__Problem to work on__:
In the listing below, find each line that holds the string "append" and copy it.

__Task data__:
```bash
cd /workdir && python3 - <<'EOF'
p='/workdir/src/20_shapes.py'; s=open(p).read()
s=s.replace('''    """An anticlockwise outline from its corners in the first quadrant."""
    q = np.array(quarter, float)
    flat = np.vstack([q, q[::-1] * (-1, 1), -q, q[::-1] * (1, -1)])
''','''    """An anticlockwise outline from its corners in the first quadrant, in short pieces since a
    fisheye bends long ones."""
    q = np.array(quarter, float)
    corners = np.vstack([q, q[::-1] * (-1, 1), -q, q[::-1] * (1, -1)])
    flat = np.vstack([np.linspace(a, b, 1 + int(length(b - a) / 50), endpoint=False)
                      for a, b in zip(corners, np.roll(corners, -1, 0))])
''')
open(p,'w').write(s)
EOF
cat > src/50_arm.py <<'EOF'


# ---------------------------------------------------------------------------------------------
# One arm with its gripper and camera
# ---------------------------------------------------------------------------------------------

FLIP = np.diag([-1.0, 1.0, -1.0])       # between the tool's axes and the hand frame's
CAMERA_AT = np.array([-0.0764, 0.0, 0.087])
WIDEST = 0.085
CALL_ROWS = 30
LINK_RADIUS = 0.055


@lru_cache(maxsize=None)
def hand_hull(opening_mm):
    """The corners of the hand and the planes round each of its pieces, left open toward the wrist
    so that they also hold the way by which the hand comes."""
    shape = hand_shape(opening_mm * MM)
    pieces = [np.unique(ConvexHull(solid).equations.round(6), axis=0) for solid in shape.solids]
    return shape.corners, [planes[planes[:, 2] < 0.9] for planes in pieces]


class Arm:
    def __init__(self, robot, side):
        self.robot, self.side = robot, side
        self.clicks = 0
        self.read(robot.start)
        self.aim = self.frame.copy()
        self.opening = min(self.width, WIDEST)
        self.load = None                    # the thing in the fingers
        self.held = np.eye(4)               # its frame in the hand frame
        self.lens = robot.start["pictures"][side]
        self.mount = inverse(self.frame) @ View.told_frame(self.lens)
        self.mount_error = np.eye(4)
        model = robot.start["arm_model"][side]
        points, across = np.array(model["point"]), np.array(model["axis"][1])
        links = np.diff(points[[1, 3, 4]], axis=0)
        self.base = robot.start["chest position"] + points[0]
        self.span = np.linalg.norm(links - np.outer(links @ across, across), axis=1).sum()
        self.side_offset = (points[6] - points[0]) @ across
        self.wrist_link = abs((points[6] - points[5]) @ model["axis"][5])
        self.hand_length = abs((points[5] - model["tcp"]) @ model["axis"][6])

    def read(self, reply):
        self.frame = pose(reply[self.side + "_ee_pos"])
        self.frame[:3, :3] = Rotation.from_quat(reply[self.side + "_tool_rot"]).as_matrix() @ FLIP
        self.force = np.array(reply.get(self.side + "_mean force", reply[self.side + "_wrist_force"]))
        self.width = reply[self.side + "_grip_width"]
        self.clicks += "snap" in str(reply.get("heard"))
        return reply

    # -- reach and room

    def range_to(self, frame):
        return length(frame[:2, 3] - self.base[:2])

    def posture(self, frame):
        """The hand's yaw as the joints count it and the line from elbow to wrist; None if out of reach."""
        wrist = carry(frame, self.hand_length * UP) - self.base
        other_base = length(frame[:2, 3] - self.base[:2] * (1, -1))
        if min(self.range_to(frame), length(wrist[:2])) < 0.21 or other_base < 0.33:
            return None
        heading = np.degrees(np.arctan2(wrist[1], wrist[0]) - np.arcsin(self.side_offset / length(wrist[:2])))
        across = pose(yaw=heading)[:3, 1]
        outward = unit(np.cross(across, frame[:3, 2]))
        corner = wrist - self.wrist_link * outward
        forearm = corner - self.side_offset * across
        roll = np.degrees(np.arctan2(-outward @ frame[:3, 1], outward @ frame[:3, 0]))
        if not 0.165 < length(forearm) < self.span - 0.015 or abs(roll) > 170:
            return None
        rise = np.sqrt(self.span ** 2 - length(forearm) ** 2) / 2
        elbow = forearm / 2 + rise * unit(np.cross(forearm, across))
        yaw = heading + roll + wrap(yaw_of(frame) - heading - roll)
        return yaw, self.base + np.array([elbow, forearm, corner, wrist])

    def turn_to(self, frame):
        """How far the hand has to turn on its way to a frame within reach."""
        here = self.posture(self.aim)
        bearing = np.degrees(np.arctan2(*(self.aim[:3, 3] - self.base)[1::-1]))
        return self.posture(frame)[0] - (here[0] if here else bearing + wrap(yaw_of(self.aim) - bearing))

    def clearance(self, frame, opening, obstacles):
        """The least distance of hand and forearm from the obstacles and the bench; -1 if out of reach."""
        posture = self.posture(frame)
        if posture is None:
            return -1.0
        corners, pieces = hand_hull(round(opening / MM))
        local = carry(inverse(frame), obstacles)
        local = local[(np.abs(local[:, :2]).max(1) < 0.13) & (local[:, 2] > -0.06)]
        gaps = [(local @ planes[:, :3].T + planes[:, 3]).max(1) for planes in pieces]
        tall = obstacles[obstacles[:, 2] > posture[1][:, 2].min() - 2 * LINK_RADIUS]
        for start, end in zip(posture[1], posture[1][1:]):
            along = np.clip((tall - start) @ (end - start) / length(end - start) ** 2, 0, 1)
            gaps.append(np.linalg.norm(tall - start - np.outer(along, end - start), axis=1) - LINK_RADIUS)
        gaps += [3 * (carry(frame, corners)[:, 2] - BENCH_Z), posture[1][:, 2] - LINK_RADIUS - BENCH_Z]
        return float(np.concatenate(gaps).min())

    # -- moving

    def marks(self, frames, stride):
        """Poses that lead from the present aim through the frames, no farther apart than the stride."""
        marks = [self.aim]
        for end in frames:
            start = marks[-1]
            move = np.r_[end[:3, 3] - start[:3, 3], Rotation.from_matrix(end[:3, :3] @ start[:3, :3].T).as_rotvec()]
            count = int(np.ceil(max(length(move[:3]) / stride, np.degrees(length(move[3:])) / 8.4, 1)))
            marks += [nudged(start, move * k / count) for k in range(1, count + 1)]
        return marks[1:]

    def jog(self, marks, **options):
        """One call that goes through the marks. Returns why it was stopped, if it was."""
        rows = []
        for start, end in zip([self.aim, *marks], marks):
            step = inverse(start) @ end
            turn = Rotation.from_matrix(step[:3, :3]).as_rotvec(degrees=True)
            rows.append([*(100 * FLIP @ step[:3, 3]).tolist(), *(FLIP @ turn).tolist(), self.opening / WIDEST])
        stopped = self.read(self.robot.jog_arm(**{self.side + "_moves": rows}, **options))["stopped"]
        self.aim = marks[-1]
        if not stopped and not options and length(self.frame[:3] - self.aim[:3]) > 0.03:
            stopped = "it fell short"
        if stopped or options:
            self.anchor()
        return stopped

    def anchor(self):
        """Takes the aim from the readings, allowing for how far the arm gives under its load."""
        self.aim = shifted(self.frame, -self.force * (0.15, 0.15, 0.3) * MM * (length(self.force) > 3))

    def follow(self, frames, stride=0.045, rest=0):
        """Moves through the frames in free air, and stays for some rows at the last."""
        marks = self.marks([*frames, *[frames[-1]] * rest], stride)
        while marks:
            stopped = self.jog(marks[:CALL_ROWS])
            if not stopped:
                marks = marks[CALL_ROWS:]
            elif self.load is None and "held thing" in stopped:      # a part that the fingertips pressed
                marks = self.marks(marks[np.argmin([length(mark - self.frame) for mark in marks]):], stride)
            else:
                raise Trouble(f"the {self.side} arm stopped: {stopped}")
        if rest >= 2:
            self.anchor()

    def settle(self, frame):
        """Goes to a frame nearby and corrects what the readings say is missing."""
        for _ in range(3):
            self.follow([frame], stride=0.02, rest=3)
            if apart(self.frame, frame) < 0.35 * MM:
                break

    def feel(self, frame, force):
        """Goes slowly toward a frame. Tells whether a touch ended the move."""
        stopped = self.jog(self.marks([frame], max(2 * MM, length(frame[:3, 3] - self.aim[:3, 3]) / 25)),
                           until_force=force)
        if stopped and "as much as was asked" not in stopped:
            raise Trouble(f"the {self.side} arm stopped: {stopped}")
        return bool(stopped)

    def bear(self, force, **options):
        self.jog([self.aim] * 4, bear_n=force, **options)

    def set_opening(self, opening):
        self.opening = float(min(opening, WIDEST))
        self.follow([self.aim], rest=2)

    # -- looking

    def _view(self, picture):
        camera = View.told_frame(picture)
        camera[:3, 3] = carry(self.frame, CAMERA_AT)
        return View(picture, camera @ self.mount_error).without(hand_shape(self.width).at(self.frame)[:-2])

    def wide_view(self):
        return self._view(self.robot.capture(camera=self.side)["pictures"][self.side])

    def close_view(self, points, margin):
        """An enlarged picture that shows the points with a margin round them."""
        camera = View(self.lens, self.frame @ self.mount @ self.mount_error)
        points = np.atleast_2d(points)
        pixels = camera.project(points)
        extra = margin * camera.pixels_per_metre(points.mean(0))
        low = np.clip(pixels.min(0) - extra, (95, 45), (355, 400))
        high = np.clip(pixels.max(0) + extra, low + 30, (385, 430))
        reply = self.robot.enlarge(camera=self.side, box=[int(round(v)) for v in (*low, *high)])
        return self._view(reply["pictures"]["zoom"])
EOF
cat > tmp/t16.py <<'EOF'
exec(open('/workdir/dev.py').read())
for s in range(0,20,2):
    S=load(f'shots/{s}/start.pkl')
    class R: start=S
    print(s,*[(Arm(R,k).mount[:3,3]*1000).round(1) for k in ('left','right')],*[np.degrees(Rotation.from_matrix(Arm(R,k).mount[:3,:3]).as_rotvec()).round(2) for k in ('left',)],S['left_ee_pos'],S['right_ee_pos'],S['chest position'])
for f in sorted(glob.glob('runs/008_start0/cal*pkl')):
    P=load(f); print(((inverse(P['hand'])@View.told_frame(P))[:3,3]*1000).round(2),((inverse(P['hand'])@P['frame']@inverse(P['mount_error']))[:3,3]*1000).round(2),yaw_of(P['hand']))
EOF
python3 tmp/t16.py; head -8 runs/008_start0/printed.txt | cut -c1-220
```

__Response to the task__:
            gaps.append(np.linalg.norm(tall - start - np.outer(along, end - start), axis=1) - LINK_RADIUS)
            rows.append([*(100 * FLIP @ step[:3, 3]).tolist(), *(FLIP @ turn).tolist(), self.opening / WIDEST])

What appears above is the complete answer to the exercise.